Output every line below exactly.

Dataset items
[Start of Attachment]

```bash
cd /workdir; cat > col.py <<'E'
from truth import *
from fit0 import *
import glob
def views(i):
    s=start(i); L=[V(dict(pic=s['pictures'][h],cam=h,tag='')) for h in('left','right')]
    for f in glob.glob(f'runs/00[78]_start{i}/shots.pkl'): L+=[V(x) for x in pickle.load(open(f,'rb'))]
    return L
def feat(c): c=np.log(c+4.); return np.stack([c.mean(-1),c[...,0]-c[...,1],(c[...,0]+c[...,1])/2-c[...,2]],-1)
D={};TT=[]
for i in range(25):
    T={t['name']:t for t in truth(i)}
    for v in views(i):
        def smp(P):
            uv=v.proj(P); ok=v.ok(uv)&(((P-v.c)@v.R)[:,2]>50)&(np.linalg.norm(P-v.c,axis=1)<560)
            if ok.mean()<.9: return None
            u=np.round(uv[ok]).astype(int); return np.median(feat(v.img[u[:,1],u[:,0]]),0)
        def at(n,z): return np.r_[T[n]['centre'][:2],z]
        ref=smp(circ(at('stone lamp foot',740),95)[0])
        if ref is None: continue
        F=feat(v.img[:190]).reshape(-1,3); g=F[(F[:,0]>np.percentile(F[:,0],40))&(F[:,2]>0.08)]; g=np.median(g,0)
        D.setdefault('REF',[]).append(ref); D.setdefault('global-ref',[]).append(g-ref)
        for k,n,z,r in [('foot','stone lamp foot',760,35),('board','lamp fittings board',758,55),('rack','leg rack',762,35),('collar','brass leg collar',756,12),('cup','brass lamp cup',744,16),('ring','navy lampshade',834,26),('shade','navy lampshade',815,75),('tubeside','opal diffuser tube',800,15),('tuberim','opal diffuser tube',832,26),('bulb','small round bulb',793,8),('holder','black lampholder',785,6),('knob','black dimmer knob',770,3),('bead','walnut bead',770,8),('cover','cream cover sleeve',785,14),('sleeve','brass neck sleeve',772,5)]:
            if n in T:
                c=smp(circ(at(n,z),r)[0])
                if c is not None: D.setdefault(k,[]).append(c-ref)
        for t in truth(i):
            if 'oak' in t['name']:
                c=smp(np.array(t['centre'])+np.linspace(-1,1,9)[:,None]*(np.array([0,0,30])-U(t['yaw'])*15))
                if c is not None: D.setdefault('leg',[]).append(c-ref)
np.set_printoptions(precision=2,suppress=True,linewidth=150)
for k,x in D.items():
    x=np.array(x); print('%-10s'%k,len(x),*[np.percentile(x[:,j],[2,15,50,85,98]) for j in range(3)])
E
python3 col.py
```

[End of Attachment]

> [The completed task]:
```bash
cd /workdir; cat > col.py <<'E'
from truth import *
from fit0 import *
import glob
def views(i):
    s=start(i); L=[V(dict(pic=s['pictures'][h],cam=h,tag='')) for h in('left','right')]
    for f in glob.glob(f'runs/00[78]_start{i}/shots.pkl'): L+=[V(x) for x in pickle.load(open(f,'rb'))]
    return L
def feat(c): c=np.log(c+4.); return np.stack([c.mean(-1),c[...,0]-c[...,1],(c[...,0]+c[...,1])/2-c[...,2]],-1)
D={};TT=[]
for i in range(25):
    T={t['name']:t for t in truth(i)}
    for v in views(i):
        def smp(P):
            uv=v.proj(P); ok=v.ok(uv)&(((P-v.c)@v.R)[:,2]>50)&(np.linalg.norm(P-v.c,axis=1)<560)
            if ok.mean()<.9: return None
            u=np.round(uv[ok]).astype(int); return np.median(feat(v.img[u[:,1],u[:,0]]),0)
        def at(n,z): return np.r_[T[n]['centre'][:2],z]
        ref=smp(circ(at('stone lamp foot',740),95)[0])
        if ref is None: continue
        F=feat(v.img[:190]).reshape(-1,3); g=F[(F[:,0]>np.percentile(F[:,0],40))&(F[:,2]>0.08)]; g=np.median(g,0)
        D.setdefault('REF',[]).append(ref); D.setdefault('global-ref',[]).append(g-ref)
        for k,n,z,r in [('foot','stone lamp foot',760,35),('board','lamp fittings board',758,55),('rack','leg rack',762,35),('collar','brass leg collar',756,12),('cup','brass lamp cup',744,16),('ring','navy lampshade',834,26),('shade','navy lampshade',815,75),('tubeside','opal diffuser tube',800,15),('tuberim','opal diffuser tube',832,26),('bulb','small round bulb',793,8),('holder','black lampholder',785,6),('knob','black dimmer knob',770,3),('bead','walnut bead',770,8),('cover','cream cover sleeve',785,14),('sleeve','brass neck sleeve',772,5)]:
            if n in T:
                c=smp(circ(at(n,z),r)[0])
                if c is not None: D.setdefault(k,[]).append(c-ref)
        for t in truth(i):
            if 'oak' in t['name']:
                c=smp(np.array(t['centre'])+np.linspace(-1,1,9)[:,None]*(np.array([0,0,30])-U(t['yaw'])*15))
                if c is not None: D.setdefault('leg',[]).append(c-ref)
np.set_printoptions(precision=2,suppress=True,linewidth=150)
for k,x in D.items():
    x=np.array(x); print('%-10s'%k,len(x),*[np.percentile(x[:,j],[2,15,50,85,98]) for j in range(3)])
E
python3 col.py
```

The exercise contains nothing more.